Ketiga, apa motif Kepala BKN mengajukan diri untuk melaksanakan asesmen TWK, padahal mengetahui lembaganya tidak berkompeten, bahkan tidak memiliki instrumen dalam melaksanakannya.

Keempat, terkait dokumen kontrak yang tanggalnya dengan sengaja dibuat mundur atau backdate.

"Motif ini perlu didalami serius apa tujuannya dan unsur kesengajaan di dalamnya. Pendalaman lebih lanjut ini penting untuk melihat adanya indikasi dan berbagai kemungkinan, termasuk potensi pelanggaran pidana," tutur Rasamala.

Bagi dia, sejumlah upaya akan dipertimbangkan menyikapi soal permasalahan TWK ini, salah satunya ialah pelanggaran etik yang terjadi.

"Kalau etik, tentu untuk KPK, pimpinan dan pejabat di bawahnya, ada dewas yang berdasarkan UU, forum untuk menguji apakah tindakan ini melanggar etik atau tidak melanggar etik. Itu salah satu kemungkinannya. Dan kami akan pertimbangkan juga dewas ada atau tidak kemampuan terkait pengaduan ini, nanti perlu kami review juga dengan mempelajari peristiwa yang kami laporkan," jelas Rasamala.

Begitu juga terkait ranah pelanggaran wewenang yang menurut Rasamala hal itu pula akan dipertimbangkan untuk ditindaklanjuti.

"Karena disebut di dalamnya ada pelanggaran wewenang, maka ini adalah area dari hukum administrasi, maka kanal hukumnya forum penyelesaiannya lewat pengadilan administrasi negara.
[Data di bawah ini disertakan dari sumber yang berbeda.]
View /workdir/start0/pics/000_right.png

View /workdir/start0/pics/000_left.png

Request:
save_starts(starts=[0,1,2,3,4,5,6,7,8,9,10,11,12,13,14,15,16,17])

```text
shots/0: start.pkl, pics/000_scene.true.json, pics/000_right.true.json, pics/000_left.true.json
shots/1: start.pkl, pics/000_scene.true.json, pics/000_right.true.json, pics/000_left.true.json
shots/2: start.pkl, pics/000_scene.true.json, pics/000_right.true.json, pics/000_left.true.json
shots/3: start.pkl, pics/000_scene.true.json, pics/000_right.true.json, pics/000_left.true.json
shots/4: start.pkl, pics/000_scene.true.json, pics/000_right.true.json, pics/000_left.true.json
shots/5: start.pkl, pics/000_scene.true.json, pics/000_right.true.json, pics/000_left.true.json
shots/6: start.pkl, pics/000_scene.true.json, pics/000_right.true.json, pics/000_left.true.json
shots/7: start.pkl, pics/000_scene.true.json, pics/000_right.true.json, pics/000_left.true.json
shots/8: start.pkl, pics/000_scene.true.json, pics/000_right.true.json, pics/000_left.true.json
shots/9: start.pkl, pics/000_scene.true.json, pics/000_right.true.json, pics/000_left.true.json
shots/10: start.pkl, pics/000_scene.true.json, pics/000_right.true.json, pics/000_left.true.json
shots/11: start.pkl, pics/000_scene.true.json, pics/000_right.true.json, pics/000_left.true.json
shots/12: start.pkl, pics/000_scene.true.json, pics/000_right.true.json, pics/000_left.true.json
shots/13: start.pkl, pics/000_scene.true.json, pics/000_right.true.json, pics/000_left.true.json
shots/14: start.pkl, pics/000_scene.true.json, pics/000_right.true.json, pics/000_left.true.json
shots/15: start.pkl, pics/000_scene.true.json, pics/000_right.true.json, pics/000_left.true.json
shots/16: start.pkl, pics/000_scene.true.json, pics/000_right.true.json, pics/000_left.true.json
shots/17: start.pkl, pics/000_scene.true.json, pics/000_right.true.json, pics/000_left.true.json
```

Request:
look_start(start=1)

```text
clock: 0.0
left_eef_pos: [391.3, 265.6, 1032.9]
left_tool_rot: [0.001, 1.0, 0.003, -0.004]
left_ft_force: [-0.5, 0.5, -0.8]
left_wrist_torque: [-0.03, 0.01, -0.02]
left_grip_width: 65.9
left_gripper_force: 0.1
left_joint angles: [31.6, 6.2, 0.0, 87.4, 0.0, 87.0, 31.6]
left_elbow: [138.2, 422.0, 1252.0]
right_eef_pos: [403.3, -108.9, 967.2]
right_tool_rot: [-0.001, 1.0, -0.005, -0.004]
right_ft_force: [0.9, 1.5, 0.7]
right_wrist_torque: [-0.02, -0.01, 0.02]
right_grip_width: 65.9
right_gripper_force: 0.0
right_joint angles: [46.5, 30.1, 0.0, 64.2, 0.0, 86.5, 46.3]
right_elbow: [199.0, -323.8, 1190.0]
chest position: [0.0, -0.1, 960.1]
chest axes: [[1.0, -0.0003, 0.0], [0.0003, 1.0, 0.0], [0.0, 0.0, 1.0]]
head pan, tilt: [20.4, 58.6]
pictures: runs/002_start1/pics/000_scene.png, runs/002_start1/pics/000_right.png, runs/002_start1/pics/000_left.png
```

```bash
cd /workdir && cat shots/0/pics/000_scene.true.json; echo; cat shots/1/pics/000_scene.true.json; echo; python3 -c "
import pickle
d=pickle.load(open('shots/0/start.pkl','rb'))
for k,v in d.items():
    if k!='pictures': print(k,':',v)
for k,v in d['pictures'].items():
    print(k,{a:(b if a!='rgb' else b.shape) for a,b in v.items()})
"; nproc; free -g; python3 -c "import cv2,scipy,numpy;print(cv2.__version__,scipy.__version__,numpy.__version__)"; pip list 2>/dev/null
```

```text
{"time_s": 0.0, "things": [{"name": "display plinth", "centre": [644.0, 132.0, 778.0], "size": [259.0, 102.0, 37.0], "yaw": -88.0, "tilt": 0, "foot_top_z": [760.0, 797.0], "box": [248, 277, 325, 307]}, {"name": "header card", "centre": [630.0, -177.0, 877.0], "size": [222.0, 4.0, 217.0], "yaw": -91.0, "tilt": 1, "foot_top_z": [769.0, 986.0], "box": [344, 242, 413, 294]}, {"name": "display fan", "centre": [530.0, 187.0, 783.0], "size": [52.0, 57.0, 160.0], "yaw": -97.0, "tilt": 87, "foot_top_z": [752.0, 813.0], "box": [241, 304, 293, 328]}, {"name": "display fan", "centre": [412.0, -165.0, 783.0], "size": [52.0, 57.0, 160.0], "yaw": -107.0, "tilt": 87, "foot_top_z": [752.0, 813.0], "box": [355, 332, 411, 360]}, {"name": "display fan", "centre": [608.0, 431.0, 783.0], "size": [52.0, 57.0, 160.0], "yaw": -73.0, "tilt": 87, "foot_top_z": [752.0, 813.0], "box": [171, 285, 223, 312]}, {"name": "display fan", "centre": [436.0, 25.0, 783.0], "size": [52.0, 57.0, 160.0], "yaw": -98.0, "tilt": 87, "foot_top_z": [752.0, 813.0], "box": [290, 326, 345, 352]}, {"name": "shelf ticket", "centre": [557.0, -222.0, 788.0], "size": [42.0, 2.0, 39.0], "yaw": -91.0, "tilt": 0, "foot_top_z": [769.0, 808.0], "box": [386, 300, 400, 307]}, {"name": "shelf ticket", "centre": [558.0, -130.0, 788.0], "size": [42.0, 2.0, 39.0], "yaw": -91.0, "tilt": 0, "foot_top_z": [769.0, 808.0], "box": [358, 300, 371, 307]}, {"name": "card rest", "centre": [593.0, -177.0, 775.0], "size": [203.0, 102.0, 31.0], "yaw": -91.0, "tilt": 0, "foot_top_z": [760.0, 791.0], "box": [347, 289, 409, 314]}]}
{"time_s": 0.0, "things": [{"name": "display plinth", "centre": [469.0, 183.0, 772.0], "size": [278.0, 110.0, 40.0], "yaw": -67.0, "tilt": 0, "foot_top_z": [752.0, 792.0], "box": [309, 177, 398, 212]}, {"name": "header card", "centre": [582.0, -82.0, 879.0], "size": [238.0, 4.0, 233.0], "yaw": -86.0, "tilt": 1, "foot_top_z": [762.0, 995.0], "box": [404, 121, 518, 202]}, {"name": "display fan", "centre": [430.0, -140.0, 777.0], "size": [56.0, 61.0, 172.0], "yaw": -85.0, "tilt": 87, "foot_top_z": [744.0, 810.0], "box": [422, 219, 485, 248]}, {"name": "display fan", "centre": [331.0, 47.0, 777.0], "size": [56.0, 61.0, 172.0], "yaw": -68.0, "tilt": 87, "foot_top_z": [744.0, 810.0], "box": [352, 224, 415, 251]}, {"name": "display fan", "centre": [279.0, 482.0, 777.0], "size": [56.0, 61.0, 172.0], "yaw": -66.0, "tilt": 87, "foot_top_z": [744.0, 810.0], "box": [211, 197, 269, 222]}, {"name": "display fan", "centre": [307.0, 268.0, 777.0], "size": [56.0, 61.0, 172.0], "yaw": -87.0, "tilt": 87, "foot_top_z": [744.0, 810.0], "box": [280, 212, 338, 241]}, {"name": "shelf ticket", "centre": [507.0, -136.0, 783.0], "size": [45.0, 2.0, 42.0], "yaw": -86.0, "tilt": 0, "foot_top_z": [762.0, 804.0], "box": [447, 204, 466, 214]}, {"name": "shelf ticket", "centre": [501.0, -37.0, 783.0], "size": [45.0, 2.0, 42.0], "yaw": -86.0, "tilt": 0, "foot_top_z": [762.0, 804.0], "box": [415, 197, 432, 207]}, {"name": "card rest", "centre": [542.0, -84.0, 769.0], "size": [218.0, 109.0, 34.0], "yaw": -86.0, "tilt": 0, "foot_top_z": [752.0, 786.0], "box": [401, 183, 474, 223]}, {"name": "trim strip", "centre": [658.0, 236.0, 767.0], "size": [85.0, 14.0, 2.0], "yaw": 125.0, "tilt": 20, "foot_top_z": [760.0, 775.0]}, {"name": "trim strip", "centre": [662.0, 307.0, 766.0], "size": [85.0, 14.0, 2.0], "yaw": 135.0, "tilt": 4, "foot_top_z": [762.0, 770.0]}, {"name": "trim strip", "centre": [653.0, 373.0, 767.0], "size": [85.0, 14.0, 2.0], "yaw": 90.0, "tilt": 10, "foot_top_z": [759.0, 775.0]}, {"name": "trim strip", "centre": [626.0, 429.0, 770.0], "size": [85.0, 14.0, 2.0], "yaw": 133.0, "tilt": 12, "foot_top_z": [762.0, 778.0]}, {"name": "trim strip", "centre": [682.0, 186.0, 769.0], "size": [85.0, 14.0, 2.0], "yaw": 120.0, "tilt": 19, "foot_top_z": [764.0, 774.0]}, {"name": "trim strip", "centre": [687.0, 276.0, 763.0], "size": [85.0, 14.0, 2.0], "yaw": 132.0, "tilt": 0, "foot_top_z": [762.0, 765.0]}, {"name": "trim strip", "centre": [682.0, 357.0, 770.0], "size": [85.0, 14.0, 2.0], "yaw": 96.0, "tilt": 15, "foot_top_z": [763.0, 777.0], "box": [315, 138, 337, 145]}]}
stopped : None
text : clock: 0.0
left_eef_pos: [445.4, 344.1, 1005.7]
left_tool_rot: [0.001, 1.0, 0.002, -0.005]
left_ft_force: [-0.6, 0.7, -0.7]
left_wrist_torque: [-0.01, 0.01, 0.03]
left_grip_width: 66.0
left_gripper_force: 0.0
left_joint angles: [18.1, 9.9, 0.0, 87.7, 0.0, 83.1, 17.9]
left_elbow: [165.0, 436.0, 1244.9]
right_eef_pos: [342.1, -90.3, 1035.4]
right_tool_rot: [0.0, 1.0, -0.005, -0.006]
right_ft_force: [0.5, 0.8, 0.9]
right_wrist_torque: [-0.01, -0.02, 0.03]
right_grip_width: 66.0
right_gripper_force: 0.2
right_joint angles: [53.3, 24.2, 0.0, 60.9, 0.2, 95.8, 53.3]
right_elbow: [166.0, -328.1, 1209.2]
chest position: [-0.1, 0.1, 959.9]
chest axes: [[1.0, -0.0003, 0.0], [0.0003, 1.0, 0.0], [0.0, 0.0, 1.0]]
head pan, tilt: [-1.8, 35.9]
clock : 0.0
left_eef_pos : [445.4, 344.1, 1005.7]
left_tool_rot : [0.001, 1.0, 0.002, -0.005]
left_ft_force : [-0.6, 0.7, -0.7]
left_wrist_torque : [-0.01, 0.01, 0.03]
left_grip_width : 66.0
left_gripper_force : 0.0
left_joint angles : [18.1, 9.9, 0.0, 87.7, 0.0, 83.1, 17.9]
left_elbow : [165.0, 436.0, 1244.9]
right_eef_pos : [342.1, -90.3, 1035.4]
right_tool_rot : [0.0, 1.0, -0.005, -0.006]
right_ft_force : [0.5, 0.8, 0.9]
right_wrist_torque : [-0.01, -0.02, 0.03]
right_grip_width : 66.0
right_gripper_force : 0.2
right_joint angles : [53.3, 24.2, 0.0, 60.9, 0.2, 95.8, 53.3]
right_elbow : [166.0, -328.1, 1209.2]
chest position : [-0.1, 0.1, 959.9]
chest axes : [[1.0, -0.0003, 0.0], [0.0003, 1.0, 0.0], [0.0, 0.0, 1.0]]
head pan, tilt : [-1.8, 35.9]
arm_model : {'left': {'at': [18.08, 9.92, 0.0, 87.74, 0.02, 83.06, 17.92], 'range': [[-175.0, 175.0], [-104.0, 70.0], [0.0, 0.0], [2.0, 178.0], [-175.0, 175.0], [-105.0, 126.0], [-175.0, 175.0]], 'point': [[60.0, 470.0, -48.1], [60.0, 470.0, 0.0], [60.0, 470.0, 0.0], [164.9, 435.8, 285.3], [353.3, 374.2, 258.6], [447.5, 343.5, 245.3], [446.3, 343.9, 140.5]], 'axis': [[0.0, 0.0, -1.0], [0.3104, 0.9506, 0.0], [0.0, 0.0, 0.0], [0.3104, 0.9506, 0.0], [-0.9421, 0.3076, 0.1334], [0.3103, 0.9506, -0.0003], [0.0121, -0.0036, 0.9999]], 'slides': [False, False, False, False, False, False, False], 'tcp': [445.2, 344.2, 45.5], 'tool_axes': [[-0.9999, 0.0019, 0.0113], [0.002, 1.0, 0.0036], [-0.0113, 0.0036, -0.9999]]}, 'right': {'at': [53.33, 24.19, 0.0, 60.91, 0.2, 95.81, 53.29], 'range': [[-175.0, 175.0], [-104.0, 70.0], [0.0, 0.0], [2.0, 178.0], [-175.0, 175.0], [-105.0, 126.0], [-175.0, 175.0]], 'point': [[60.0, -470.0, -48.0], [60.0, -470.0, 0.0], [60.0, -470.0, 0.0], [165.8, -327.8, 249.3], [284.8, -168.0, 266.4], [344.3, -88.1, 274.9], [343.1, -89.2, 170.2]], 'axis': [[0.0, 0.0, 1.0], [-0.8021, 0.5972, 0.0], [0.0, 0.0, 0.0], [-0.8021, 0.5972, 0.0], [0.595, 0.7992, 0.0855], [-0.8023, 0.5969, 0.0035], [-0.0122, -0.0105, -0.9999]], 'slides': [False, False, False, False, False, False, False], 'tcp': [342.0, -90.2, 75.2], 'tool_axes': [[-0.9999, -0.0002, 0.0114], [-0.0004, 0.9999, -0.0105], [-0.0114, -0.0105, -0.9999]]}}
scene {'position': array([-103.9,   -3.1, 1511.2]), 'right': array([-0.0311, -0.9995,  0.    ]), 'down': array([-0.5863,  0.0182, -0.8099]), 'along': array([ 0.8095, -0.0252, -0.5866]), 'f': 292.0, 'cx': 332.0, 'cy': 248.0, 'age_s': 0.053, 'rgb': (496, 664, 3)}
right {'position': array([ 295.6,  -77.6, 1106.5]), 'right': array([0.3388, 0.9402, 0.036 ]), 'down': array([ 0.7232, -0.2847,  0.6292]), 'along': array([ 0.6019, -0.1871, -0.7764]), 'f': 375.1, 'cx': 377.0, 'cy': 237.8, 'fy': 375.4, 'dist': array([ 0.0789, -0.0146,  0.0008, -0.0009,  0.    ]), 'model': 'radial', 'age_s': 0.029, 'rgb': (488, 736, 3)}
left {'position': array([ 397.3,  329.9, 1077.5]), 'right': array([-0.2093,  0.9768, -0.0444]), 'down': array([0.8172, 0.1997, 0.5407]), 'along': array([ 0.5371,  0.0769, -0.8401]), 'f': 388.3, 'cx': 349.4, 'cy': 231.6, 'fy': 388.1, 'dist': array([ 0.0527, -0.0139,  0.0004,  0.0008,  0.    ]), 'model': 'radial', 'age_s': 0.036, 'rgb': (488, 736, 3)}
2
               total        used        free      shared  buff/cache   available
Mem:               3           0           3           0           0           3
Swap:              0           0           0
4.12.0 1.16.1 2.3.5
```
Nanti kami pelajari dulu dan kami lihat berdasarkan fakta dan bukti kemungkinan melakukan upaya itu," ujarnya.

Potensi pidana terkait penyalahgunaan kewenangan itu pun turut menjadi perhatian para pegawai.

Salah satu yang menjadi indikasi ialah tanggal mundur dalam penandatanganan kontrak KPK dengan BKN terkait TWK.

"Kalau nanti ditemukan dugaan yang kuat berdasarkan bukti tersebut tentu yang punya kewenangan proses itu pihak kepolisian," kata dia.

Begitu pula bila kemungkinan bila penyalahgunaan kewenangan itu kemudian terkait dengan obstruction of justice atau menghalangi penyidikan kasus di KPK.

Diketahui bahwa sebagian besar dari 75 pegawai yang tak lulus TWK itu merupakan penyidik dan penyelidik KPK.

Mereka dibebastugaskan oleh Ketua KPK Firli Bahuri buntut hasil TWK itu.

"Ini ada hubungannya juga enggak sama pelaksanaan tugas mereka. Apabila nanti menghambat tugas mereka, sesuai UU menghambat tugas penyidikan penyelidikan itu juga ada norma pidananya nanti. Kita lihat kemungkinannya, karena yang bisa memproses KPK sendiri atau pihak kepolisian," kata dia.

Pernyataan ini pun diamini oleh mantan Direktur Pembinaan Jaringan Kerja Antar-Komisi dan Instansi (PJKAKI) KPK Sujanarko.

Ia masuk dalam daftar 75 pegawai hanya dua minggu jelang pensiun dari KPK.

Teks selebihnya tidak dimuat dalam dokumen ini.